A story of cooperation
The history of Anabaptist Mennonite Biblical Seminary is the story of cooperation, as two Mennonite groups established ministry training programs and reached out to strengthen those programs by joining with others.
Mennonite Biblical Seminary
Mennonite Biblical Seminary (MBS), one of the two seminaries in the history of AMBS, began in Chicago in 1945. MBS students — from Canada, the U.S. and beyond North America — shared classes with Church of the Brethren students from Bethany Theological Seminary.
MBS inherited the mission of several efforts at theological education which emerged in the late 1800s among Mennonites in the central U.S. These efforts included Wadsworth (Ohio) Institute; Mennonite Seminary in Halstead, Kansas, which became Bethel College; and Witmarsum Theological Seminary, the Bible department of Bluffton University, Bluffton, Ohio.
Goshen Biblical Seminary
Goshen (Indiana) College, which began in 1894, established a Bachelor of Theology curriculum in 1933. The Bible department became Goshen Biblical Seminary (GBS) in 1946.
Associated Mennonite Biblical Seminaries
These two schools began an association in 1958 when MBS moved to Elkhart, Indiana. The Associated Mennonite Biblical Seminaries partnership continued to grow and in 1969 GBS joined MBS on the Elkhart campus. The step of incorporating as one seminary came in 1994.
Although both seminaries represented Mennonite denominations, AMBS has always welcomed students of all faiths, coming from primarily — but not necessarily — Christian traditions.
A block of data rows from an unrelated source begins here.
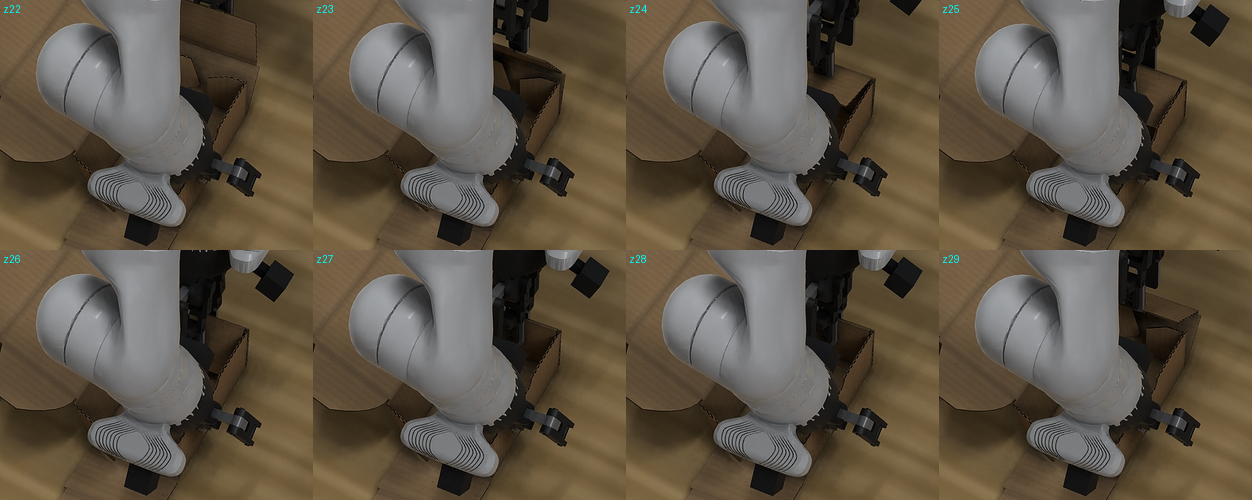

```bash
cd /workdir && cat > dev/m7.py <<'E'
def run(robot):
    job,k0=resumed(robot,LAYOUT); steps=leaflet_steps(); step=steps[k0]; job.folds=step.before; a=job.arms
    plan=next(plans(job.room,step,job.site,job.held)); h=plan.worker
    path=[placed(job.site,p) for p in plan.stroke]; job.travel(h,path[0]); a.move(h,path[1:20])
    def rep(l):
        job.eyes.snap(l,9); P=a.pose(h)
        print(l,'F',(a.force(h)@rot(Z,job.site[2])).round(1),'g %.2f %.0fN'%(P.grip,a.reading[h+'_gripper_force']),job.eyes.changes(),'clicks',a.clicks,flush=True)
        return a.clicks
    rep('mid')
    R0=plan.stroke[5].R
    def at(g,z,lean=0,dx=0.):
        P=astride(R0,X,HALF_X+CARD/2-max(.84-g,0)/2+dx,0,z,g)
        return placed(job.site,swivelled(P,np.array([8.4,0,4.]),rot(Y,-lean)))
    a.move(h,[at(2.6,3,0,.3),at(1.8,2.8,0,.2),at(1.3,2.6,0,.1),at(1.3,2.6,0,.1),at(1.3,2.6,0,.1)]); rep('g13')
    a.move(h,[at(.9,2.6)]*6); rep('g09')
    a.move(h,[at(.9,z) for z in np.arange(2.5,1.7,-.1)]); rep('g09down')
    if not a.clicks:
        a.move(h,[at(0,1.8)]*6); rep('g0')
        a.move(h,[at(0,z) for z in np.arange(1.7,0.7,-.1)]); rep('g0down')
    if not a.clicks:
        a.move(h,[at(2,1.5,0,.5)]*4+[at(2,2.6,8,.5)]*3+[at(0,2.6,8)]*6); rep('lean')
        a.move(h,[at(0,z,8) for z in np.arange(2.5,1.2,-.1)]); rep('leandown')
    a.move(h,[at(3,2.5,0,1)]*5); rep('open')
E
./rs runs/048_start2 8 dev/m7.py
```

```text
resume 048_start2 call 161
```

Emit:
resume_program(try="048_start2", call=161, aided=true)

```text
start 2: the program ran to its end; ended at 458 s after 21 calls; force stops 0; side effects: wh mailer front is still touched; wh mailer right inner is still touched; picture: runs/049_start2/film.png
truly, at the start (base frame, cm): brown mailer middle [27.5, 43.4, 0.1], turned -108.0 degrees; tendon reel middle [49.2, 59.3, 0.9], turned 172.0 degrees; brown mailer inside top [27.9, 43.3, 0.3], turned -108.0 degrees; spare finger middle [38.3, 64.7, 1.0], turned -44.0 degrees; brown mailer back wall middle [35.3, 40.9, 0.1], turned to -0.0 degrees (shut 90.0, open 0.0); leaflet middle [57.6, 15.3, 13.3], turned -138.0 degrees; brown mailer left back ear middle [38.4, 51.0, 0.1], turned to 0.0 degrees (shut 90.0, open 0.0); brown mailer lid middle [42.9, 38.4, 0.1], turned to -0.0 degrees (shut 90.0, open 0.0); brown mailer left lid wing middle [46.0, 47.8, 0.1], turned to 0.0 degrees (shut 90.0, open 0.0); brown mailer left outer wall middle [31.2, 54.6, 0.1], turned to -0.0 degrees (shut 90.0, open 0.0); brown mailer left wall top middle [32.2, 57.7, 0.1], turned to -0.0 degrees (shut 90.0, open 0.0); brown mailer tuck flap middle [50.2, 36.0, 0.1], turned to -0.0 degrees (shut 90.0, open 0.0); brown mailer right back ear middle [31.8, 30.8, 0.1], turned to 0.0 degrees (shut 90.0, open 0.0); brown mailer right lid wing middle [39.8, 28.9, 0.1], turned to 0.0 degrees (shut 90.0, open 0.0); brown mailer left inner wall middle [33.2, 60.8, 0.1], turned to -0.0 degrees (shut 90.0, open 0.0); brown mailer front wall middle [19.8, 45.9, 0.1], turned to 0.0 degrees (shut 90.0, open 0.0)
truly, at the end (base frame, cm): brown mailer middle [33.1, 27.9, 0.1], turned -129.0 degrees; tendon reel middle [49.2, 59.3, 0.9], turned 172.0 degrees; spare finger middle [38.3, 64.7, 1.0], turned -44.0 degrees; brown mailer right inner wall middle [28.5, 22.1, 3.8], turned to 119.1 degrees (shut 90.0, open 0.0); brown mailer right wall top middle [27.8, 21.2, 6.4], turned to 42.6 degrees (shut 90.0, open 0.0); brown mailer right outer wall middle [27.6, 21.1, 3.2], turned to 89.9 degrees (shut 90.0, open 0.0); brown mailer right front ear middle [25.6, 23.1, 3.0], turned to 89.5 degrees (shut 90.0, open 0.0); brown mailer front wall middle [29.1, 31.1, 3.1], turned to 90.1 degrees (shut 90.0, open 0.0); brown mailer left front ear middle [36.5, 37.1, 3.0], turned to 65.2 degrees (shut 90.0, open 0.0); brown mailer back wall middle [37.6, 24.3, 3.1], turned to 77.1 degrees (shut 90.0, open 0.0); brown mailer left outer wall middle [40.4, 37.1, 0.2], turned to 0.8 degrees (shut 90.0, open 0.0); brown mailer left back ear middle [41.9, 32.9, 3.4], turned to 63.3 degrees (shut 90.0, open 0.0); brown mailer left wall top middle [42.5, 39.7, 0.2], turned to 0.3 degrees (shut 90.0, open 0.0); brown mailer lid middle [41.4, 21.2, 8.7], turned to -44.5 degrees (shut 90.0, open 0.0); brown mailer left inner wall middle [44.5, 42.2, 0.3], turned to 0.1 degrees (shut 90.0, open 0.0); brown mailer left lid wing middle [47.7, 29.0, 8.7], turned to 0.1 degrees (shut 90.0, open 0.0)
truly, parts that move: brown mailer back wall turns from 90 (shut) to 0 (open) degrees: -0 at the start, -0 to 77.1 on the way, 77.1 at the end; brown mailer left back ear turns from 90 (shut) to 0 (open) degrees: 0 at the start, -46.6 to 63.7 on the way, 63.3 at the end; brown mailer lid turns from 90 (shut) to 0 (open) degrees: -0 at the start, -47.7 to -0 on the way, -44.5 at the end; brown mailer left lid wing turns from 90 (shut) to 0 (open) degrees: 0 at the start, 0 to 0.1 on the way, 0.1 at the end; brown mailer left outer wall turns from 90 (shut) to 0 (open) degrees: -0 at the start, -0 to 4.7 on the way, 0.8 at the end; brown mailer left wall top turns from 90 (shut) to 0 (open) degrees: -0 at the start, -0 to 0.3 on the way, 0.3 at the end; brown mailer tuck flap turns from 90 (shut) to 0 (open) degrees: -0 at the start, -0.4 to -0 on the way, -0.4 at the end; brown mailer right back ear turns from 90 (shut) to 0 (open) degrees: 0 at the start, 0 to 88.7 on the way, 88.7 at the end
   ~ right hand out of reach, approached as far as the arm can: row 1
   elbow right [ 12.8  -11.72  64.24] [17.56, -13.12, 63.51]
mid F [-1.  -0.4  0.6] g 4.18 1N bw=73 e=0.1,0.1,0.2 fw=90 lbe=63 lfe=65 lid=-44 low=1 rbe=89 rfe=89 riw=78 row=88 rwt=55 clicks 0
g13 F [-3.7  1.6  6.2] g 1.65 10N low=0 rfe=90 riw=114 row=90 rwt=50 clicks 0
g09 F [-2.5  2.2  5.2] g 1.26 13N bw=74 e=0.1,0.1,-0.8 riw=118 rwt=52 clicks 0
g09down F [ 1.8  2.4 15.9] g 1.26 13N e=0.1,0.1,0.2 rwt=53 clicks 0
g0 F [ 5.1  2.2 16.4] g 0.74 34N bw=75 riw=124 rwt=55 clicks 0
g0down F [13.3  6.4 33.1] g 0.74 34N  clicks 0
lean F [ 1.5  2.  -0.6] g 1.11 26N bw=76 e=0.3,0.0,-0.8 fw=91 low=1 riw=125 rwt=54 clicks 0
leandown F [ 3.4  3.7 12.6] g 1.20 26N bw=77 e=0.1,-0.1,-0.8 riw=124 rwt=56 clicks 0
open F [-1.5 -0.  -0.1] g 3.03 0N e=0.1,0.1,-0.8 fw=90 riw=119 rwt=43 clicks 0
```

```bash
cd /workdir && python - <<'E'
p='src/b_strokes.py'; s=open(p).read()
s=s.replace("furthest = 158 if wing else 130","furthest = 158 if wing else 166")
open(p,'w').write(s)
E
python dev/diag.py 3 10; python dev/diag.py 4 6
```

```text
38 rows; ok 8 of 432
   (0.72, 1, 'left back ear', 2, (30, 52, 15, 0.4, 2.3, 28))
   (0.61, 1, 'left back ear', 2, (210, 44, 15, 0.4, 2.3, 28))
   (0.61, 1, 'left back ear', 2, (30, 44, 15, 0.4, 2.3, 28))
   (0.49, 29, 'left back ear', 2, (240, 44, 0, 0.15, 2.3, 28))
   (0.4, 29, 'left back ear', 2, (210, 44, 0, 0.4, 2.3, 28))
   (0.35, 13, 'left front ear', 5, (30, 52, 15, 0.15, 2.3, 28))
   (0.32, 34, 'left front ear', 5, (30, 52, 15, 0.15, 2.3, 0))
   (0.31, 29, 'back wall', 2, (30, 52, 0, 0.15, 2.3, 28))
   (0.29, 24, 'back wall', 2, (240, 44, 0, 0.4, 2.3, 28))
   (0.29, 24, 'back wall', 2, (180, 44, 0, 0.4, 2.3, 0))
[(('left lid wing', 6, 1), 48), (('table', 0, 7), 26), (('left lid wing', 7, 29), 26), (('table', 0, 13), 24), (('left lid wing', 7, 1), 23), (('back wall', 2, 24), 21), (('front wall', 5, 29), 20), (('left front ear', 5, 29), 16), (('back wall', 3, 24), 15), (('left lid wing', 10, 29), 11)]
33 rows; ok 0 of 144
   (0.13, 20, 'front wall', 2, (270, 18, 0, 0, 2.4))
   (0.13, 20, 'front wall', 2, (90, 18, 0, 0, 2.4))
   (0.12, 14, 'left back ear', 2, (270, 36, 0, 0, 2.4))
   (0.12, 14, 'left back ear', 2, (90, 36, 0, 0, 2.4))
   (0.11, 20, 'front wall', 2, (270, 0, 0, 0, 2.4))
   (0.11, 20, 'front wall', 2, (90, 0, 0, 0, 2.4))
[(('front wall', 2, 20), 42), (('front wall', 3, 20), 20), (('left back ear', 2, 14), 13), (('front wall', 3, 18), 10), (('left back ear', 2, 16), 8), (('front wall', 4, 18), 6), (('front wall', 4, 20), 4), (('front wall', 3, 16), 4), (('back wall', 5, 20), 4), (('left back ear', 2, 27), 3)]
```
Anabaptist Mennonite Biblical Seminary
Now, as Anabaptist expressions of following Jesus Christ are being discovered and reclaimed by a wide variety of people around the globe, the AMBS learning community lives into this tradition with its new name, adopted in August 2012: Anabaptist Mennonite Biblical Seminary.
For more on our history, view the AMBS entry in the Global Anabaptist Mennonite Encyclopedia Online (GAMEO).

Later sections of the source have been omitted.